Kimdir Bülent Güldal?

Ceyhan’da (Adana) doğdum. Devlet memurluğundan emekliyim. Edremit’te yaşıyorum. Günümüz sanat edebiyat dergilerinde şiir ve yazılarım yayımlandı. Kendimce şiir soluyorum, atmosfer saydığım çevremdeki gerçeklerden. Dördüncü Cemre (1979), Durgun Sis (1984), Sabaha Biriken (1987), Anası Okyanus (1998), Yağmurkuşunun Türküsü (2006), Şiirtüven Sofrası Ezgileri (2011, Ahmet Uysal ve Ahmet Günbaş’la ortak yazılan şiirler), Şakayık Şelalesi (2012), Zambak Kapısı (2017), Şehlâ Menekşe (2020), İçli Bir Türküdür Ömür Güz Dallarının Dilinde ve Şehlâ Menekşe (2020) şiir kitaplarım yayımlandı. Bazı şiirlerim bestelendi, ödüller de aldım. Türkiye Yazarlar Sendikası (İstanbul), Edebiyatçılar Derneği (Ankara), Besam (Bilim Sanat Eserleri Merkezi, İstanbul) ve Mesam (Müzik Eserleri Sahipleri Meslek Birliği, İstanbul), üyesiyim ve Türkiye Yazarlar Sendikası Edremit Körfezi Temsilcisiyim.

Peki, şiire dair ne söylemek ister, atmosferi şiir olan şair?

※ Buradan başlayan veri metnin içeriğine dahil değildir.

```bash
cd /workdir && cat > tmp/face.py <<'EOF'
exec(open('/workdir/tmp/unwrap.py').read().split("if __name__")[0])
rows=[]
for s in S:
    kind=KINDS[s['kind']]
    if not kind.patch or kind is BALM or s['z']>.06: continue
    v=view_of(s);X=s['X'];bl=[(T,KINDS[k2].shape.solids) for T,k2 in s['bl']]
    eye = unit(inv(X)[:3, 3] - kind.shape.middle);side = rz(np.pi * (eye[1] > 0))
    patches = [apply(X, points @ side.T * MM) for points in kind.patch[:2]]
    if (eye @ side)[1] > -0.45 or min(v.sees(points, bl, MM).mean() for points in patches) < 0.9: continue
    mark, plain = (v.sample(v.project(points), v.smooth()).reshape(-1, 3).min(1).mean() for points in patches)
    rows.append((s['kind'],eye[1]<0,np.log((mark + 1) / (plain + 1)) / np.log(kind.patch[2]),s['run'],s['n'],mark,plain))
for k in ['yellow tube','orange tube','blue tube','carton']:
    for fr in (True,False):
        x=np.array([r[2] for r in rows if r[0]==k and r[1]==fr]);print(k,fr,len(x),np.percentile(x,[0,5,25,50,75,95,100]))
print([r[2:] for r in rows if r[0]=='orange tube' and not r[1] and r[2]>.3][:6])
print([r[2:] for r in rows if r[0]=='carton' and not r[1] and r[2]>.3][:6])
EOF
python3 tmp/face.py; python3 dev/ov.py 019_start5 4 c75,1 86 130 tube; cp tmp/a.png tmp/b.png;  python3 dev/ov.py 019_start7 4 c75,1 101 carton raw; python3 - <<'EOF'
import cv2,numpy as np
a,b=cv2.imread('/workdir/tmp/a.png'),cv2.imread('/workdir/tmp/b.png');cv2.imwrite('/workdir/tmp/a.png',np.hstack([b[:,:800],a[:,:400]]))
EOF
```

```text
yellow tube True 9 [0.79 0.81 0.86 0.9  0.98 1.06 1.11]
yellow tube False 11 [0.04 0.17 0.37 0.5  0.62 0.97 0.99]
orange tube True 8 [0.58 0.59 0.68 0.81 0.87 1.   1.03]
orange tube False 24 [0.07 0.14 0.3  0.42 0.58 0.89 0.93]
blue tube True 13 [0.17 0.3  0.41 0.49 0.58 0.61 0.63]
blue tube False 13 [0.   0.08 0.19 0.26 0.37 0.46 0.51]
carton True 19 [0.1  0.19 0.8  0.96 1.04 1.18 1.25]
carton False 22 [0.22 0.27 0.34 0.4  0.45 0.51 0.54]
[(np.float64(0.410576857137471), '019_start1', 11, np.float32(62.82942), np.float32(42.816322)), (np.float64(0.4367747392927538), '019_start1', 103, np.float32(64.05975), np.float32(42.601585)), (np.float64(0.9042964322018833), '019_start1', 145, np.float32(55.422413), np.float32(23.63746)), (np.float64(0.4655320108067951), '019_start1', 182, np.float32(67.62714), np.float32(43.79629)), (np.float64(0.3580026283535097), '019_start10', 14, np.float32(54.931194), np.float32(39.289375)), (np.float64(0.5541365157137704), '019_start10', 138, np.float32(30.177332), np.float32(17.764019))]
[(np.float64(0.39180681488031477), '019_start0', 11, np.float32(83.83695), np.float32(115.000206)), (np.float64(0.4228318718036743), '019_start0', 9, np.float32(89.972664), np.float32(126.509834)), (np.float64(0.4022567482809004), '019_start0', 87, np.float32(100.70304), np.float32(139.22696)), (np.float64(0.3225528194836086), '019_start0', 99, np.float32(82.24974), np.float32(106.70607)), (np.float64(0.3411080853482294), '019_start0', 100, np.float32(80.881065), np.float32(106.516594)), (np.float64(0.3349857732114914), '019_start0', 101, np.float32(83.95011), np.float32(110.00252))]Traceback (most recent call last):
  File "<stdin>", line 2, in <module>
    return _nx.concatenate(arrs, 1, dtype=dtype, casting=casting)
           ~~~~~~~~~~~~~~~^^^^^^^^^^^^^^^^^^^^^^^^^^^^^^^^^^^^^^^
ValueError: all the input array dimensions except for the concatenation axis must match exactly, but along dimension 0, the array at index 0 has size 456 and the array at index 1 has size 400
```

Sözcükler, adil bir yaşamın görüntüsünü çizer, sınırlarını anlatır. Bu görüntüyü ve sınırları hayata geçirecek olan son aşama da insandır. Yasaları yapanları ve uygulayanları göz önüne getirdiğimizde, ‘adil dünyanın’ neresinde olduğumuz tartışılır. Suçun olduğu yerde ceza da olacaktır. Suçun cezasız kalması ya da orantısızlığın hüküm sürmesi masumiyeti lekeler. Bu tabloya şiirin kulvarından bakarsak; şairin insandan yani adaletten yana olduğunu görürüz.  Kapkaç bir zaman dilimi yaşanıyor. Dün, uğruna ölebileceğin kişinin saf değiştirdiğini görüyorsun bugün. Bu durum şiiri yaralıyor en çok. Kişilerin değersiz kılındığı zaman ve mekanlarda saygı, sevgi ve incelik azınlık öbekleri arasında değer buluyor. Ham kalabalık ne edebiyatın ne hayatın farkında... İşsizin, açın ekmek peşinde koşmasından doğal ne olabilir? Kişinin karnı doyacak ki haz duygusunun ayrımına varabilsin. Bu yüzden, bizim gibi toplumlarda şair yalnızdır. Ve şiir yalnız bir yolu yürür. Bütün değerlerin paraya indirgendiği bir zaman dilimini geçiyoruz. Yayınevleri de ‘Ne kadar eder’ gözüyle bakıyor dosyalara. Henüz basılmayan kitabın ikinci, üçüncü baskısından söz ediliyor. Birazcık okuma merakı olanların ilgisi çekiliyor böylece. Bu alaverede, gerçek edebiyatı sorguluyor has okur. Son yıllarda köşe yazarlarının kitaplarıyla doldu piyasa. Okur buna yönlendirildi; edebiyat zevki iyice iğdiş edildi. Ama aşığın yokluğundan, aşkı yok varsayamayız. Bütün ilgiler, reklamlar görecedir; özellikle şiir yalnız başına yürür geleceğe.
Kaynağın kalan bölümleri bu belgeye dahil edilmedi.